*Rangel Alves da Costa
Aos domingos, em grande parte das residências
é dia de uma comida especial, diferenciada, mais apetitosa ou apenas para sair
da rotina. Um dia de macarronada, de lasanha, de strogonoff, de cozidos gordos,
de lombos assados, de iguarias de todo jeito.
Mas ali, naquela casa, o domingo vai passar
sem macarronada, lasanha, strogonoff, cozidos gordos, lombos assados, sem
qualquer tipo de iguaria. Já não teve nada para o café da manhã, certamente não
terá para o almoço e a janta.
Aliás, em muitas moradias se torna
absolutamente desnecessário que se use os termos café da manhã, almoço ou
janta, para nomear as normais refeições do dia. Nestas residências
empobrecidas, de miséria absoluta ou chegando a este patamar, é apenas o de
comer. O de comer na manhã, ao meio-dia, depois da boca da noite.
Amanhece e anoitece sem ter o de comer. Sem
ter o de comer na panela, no prato, em riba da mesa. O adulto sofre,
entristece, fica agoniado, mas acaba suportando forçadamente. Mas diferente
quando há criança que precisa ser alimentada.
Nada mais triste que um lar onde a criança
passa fome pela ausência absoluta de comida, onde a infância esmorece por falta
de alimento, onde a pele chega ao osso por falta de pão. E também nada mais ao
pai e à mãe ouvir o choro do seu e nada ter para aliviar a fome.
Nestes lares, em tantos lares espalhados
pelas distâncias, sertões adentro e escondidos do meio do mundo, não há farinha
seca muito menos feijoada, não há pão com ovo e muito menos risoto, não há
tripa assada com farinha e muito menos frango ao molho pardo.
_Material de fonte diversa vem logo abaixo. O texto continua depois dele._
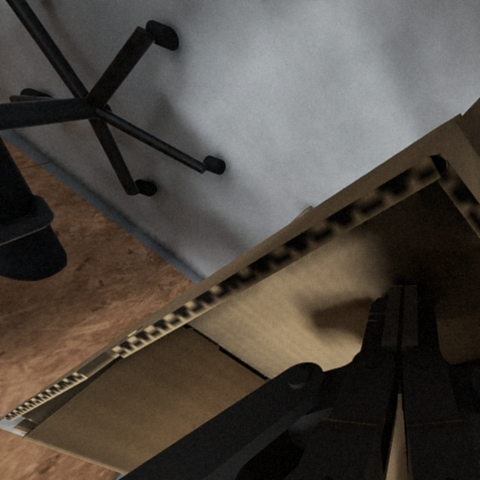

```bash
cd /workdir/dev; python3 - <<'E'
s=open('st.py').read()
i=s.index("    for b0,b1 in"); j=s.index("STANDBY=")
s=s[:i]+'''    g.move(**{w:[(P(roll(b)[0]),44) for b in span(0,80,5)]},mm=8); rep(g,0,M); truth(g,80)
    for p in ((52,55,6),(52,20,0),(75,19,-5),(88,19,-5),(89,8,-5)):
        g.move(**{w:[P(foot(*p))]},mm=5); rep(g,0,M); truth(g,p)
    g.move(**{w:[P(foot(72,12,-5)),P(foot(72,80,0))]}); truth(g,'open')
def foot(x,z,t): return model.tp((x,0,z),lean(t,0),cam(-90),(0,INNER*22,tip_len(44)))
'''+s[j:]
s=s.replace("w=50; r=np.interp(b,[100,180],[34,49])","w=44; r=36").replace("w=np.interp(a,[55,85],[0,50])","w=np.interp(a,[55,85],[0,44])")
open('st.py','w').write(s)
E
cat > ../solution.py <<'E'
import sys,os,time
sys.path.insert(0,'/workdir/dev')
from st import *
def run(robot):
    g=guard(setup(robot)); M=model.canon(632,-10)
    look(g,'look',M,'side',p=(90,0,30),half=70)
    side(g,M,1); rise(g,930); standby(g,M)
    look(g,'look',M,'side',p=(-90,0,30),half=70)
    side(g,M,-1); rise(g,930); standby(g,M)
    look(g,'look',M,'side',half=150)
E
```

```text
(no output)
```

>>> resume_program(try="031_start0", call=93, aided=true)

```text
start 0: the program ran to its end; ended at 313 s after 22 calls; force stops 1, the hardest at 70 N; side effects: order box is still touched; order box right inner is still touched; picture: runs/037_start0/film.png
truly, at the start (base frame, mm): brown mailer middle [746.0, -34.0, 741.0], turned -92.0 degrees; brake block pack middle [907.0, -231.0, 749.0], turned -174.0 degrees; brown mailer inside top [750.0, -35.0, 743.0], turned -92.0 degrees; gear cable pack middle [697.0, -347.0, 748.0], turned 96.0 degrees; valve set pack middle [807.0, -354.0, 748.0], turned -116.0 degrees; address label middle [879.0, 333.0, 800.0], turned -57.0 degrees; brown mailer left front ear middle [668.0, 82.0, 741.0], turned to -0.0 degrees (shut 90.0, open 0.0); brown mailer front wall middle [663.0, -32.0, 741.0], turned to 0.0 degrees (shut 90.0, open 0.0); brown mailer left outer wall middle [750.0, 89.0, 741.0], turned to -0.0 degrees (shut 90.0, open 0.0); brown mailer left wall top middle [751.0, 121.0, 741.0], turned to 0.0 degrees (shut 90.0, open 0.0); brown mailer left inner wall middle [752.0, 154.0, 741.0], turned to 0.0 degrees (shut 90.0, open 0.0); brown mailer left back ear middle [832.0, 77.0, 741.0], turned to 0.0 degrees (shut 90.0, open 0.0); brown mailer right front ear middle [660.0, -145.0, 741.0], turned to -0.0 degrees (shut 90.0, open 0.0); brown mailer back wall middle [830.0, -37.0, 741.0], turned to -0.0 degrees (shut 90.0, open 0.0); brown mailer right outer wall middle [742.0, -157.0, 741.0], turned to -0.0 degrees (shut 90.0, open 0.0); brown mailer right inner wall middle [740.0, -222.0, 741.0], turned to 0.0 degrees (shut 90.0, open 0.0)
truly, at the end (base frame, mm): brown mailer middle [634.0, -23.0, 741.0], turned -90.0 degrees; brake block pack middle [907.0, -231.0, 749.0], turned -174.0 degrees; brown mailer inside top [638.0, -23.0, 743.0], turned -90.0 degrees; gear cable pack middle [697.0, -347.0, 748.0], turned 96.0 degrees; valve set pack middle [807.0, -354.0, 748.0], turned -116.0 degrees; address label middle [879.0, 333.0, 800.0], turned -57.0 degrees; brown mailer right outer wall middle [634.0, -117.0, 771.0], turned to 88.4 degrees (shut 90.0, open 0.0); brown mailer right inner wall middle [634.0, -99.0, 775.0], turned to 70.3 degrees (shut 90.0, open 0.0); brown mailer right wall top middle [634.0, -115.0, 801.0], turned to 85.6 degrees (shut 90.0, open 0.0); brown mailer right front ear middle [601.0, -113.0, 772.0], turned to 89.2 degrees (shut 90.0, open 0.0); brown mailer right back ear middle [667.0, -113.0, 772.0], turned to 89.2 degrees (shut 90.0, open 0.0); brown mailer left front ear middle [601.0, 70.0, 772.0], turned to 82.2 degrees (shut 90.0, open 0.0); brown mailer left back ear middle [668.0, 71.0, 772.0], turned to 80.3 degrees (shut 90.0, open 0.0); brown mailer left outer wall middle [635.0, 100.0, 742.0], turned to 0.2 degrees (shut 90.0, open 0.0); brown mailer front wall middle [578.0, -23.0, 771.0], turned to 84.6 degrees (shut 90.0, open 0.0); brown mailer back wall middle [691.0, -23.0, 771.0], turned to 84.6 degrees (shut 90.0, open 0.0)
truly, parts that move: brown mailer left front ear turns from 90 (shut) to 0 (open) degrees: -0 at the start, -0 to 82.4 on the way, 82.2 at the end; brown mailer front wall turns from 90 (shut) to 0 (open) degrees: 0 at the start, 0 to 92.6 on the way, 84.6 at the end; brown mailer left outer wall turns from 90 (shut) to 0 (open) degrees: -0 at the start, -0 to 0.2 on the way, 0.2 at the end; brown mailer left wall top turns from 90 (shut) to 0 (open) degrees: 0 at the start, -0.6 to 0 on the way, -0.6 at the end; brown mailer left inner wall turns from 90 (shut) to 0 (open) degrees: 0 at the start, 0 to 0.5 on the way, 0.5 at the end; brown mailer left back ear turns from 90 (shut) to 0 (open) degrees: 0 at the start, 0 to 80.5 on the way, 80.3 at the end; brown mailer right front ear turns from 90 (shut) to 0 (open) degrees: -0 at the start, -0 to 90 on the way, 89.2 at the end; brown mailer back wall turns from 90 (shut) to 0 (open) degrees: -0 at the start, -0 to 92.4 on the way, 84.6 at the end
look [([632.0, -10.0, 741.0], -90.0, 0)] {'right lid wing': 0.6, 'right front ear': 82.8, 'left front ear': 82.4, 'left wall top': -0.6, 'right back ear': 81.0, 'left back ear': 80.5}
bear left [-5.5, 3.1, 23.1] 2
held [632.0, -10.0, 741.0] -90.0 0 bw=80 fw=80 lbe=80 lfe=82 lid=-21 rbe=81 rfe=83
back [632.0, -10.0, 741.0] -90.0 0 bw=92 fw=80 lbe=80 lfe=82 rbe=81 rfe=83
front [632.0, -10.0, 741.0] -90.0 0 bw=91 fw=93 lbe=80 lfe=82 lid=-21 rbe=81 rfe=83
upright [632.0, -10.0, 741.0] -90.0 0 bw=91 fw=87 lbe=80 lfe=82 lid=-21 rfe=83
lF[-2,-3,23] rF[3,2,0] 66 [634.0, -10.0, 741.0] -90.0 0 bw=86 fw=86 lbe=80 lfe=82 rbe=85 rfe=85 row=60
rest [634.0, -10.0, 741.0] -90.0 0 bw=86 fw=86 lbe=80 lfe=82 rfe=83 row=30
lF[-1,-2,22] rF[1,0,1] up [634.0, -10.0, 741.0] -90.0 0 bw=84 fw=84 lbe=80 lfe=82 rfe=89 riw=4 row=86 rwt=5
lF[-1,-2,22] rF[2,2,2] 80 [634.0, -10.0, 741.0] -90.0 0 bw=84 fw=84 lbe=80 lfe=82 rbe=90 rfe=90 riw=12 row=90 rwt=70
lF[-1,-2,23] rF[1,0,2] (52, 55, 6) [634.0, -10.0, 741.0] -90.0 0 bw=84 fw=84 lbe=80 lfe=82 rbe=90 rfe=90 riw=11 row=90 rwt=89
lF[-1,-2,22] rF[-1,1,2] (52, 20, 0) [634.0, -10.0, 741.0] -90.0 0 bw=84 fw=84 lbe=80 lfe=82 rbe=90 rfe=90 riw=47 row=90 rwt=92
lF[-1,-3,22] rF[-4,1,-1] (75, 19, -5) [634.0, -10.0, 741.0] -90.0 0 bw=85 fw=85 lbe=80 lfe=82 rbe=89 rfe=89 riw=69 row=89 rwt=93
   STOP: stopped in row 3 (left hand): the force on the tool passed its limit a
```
Casa de barro, levantada na ripa e no cipó,
com móveis de tamborete, de tronco e resto de madeiro, com esteira fazendo às
vezes de cama, com fogão de lenha e prato de plástico ou alumínio, não conhece
a fartura nem o sabor da macarronada ou da carne frita bem temperada.
Sorte na vida quando há fubá de milho para um
cuscuz, uma papa, um mingau. Vida feliz quando há um pão, uma bolacha, um
bolachão, um pedaço de qualquer coisa. Grande acontecimento quando a panela
ferve e nela uma carne com água e sal, tempero e um cheiro bom que chega a se
espalhar pelos ares.
Mas no domingo nenhum macarrão, nenhuma
macarronada, nenhum sarapatel, nenhum buchada, nenhum frango assado ou cozido,
nenhum pernil de porco. Nenhuma cerveja, nenhum guaraná, nenhum vinho, nenhuma
bebida gelada. Mas a mesma família de carne e osso como as demais famílias. Mas
no prato a diferença.
Não significa dizer que as famílias
empobrecidas vivam na eterna penúria, sem comida à mesa ou algum alimento no
seu dia, mas tão somente que sua sobrevivência é muito diferente daquela de
mercadinho, de feira, de compra disso ou daquilo. E no domingo o nada ou quase
nada como alimentação.
Convidados não chegam aos casebres para o
almoço, churrasqueiras não são abrasadas nas casas pobres e tristes, isopores
não são preparadas para guarnecer bebidas nas casas carentes de quase tudo. Há
mesas, porém nelas o vazio perante olhares que tantas vezes choram suas
carências.
Quando há quintal e neste duas ou três
galinhas, talvez o almoço seja exatamente farofa de ovo, ovo com pão, ovo com
cuscuz, ovo com ovo. Acaso a galinha vá pra panela, em dois ou três dias e
novamente a fome sobre a mesa e sem o ovo do dia a dia. Por isso a pobreza tudo
faz para não puxar o pescoço daquela que lhe forneça a esperança do alimento.
Enquanto isso, enquanto a mesa vazia se
mostra imensa perante barrigas vazias e olhares entristecidos, talvez as sobras
do fausto almoço dominical sejam logo lançadas em lixeiras, em sacos plásticos
em vasilhames para os monturos. É o desperdício diante da fome.
Mas assim mesmo a vida. Enquanto uns
adormecem depois do farto e sortido almoço, outros apenas tentam enganar, de
olhos abertos ainda que adormecidos, a fome mais feia do mundo.